"Deine Aufforderung zum Verzicht ist unzeitgemäß!"

Dialog

Um die Chance zu einem selbstbestimmten Leben zu nutzen, muß man den Freiheitskampf mit sich selbst aufnehmen. Doch viele Menschen wollen lieber die ganze Welt verändern als einsehen, daß sie selbst unvollkommen und deshalb verbesserungsbedürftig sind. Ein aufgrund persönlicher Freiheit selbstbestimmtes Leben setzt den Realismus der Bescheidenheit voraus. Wir müssen uns von dem Hochmut verabschieden, vollkommen oder zumindest fast vollkommen zu sein. (Zweiter Absatz von „Warum" des SINNphOLL-Angebots) 

Birgit, 16.11.08: Die eigenen Fehler erkennen und mit seiner Unvollkommenheit leben können, ist eine schwierige Aufgabe. Erst wenn ich mich selbst so akzeptieren kann, wie ich bin, kann ich mich zutreffend wahrnehmen und mit Kritik umgehen. Dann bin ich nicht ständig mit mir unzufrieden oder neige umgekehrt fortwährend zur Selbstüberschätzung. Dann trifft Kritik nicht immer einen wunden Punkt.

Eltern sollten ihre Fehler sich gegenseitig eingestehen können und so ihren Kindern vorleben, dass sie trotz ihrer Ecken und Kanten, Fehler und Irrtümer einander lieben. So erfahren ihre Kinder, dass auch sie trotz aller Unvollkommenheit geliebt werden. 

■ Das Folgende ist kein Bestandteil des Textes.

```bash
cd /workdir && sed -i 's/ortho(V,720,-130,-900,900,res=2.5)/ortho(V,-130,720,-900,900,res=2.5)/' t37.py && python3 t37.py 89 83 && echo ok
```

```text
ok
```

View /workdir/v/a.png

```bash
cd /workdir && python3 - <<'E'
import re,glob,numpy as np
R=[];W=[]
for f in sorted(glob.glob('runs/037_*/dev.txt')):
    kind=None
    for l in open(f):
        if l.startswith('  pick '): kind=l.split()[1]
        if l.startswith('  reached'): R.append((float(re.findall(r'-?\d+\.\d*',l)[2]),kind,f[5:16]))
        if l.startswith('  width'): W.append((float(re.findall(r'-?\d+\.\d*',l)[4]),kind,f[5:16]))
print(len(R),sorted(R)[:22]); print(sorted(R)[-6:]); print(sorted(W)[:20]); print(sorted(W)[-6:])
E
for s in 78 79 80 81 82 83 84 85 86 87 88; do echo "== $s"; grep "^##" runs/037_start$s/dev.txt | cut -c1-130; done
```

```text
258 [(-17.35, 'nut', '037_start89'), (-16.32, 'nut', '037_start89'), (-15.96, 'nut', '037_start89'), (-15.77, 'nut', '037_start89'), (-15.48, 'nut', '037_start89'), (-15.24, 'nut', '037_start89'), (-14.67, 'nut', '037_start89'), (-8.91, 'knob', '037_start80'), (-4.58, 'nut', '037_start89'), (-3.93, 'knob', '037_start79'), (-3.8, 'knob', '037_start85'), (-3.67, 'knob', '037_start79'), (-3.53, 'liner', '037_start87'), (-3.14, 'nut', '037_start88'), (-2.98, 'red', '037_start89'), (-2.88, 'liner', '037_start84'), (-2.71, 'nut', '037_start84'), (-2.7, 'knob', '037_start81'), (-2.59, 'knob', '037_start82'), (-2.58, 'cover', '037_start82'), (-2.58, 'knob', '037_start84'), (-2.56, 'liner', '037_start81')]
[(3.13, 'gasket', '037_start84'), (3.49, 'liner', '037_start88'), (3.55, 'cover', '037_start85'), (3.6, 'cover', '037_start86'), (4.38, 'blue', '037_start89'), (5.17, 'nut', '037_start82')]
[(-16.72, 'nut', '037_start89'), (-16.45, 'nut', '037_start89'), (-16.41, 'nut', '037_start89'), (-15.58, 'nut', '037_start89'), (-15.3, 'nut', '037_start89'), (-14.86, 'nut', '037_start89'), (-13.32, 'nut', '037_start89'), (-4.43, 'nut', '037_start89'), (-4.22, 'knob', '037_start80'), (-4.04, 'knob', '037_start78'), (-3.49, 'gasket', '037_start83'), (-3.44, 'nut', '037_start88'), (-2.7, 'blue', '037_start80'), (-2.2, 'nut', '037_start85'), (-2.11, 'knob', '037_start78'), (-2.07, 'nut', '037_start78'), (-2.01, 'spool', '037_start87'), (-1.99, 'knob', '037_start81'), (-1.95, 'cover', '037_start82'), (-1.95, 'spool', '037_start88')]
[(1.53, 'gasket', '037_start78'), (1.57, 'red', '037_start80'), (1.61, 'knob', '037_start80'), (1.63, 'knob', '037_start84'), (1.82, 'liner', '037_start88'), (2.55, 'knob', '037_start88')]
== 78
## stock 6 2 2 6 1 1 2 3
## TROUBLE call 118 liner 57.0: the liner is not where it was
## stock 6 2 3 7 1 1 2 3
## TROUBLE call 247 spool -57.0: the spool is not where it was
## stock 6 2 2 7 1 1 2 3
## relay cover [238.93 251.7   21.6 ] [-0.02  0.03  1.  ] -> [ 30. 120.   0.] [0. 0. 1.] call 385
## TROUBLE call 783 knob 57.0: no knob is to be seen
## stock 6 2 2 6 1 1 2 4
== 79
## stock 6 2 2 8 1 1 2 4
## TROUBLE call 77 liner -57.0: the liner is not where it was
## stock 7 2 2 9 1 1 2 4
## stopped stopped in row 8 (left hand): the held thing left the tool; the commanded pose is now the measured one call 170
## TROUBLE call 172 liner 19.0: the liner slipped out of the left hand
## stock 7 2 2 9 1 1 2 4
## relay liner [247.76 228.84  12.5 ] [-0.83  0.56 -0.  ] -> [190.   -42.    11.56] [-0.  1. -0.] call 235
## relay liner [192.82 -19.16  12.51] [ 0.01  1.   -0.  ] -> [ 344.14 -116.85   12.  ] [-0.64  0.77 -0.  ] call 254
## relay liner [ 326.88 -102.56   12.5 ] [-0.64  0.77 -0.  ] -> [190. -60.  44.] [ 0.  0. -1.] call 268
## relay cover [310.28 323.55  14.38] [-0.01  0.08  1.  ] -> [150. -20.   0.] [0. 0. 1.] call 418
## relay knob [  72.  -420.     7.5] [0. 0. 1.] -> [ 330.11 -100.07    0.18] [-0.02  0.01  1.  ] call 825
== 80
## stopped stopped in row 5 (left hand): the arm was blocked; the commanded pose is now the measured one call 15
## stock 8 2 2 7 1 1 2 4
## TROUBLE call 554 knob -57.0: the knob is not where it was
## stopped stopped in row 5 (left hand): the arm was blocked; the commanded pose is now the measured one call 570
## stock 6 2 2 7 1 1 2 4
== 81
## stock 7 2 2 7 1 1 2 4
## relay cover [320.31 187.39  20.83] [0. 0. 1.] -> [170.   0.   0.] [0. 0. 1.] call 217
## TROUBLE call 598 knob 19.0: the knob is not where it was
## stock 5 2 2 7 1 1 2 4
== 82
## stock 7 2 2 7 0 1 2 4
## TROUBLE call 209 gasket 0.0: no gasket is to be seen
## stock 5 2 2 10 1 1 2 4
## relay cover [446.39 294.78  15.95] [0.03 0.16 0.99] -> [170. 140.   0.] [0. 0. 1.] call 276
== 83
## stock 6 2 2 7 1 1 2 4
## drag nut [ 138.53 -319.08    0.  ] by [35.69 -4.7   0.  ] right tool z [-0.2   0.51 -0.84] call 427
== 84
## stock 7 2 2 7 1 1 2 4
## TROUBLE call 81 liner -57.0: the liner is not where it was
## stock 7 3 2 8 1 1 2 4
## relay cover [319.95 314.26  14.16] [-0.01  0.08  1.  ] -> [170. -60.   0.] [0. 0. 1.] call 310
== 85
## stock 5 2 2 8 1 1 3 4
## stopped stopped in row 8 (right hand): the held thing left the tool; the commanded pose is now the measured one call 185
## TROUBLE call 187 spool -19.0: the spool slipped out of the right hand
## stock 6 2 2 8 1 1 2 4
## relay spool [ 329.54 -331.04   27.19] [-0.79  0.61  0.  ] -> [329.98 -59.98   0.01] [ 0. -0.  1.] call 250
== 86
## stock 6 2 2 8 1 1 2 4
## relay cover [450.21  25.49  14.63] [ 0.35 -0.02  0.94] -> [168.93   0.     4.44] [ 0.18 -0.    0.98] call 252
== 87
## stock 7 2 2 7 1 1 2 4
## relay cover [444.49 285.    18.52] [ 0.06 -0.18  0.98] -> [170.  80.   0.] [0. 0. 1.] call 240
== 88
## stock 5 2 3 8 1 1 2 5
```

Paul, 20.11.08: Wie lernen Kinder Freiheit? Indem sie alles dürfen? Indem sie beobachten, was die Eltern sich alles erlauben? Indem sie ihren Gefühlen folgen? Oder indem sie ihren Verstand zu gebrauchen lernen? Oder indem sie die Erfahrung machen, daß man sich disziplinieren muß, um seine Freiheit zu erhalten, um nicht in die Fänge des inneren Schweinehunds zu geraten, um nicht in Abhängigkeiten und Sucht zu verfallen?

Es ist paradox: Um meine Freiheit zu erkennen, muß ich erst meine Unvollkommenheit einsehen. Denn nur dann werden die Voraussetzungen meiner Freiheit, nämlich eines mit freiem Willen ausgestatteten Geschöpfes, für mich erkennbar, sozusagen mein Handlungsspielraum. Und der ist begrenzt. Aber ich kann ihn erweitern. Und da ist schon das nächste Paradox: Ich werde umso freier, je mehr ich verzichte. Haben wollen und besitzen müssen, macht unfrei! Denn es macht mich abhängig von irdischen Gütern, von anderen Menschen, von meinen Lustgefühlen. 

Birgit, 23.11.08: In der heutigen Zeit ist Verzichten verpönt. Für die Konjunktur ist Verzicht sogar Gift, wie uns derzeit eindringlich und immer wieder gesagt wird. Kaufen! Kaufen! Kaufen! Deine Aufforderung zum Verzicht ist unzeitgemäß! Zum Erhalt des Wohlstands sogar kontraproduktiv! Also unsozial! Oder? Bring Kindern heute mal bei, sie müssten verzichten können. Um ihrer Freiheit willen. Die leiden und erheben bittere Vorwürfe, wenn sie nicht bekommen, was ihre Altersgenossen haben. Die lachen, wenn ihnen von Verzichten gesprochen wird.

Wer verzichtet, wird von den Menschen seines Lebensumfelds als Sonderling belächelt, man hält ihn für geizig. Theoretisch mag Verzicht uns mehr Freiheit verschaffen, aber das Verhalten und die Erwartungen unserer Mitmenschen beeinflussen unser Tun und Lassen. Es herrscht Konsumterror, nicht Freiheit. 

Paul, 25.11.08: Wer ein selbstbestimmtes Leben führen will, muss bereit sein, gegen den Strom der Zeit zu schwimmen. Das ist anstrengend. Man braucht viel Kraft und Ausdauer. Doch die Mühe lohnt: Man gewinnt persönliche Unabhängigkeit. Wer nicht haben müssen muss, hat einen größeren Handlungsspielraum als der, den die sozialen Zwänge bestimmen.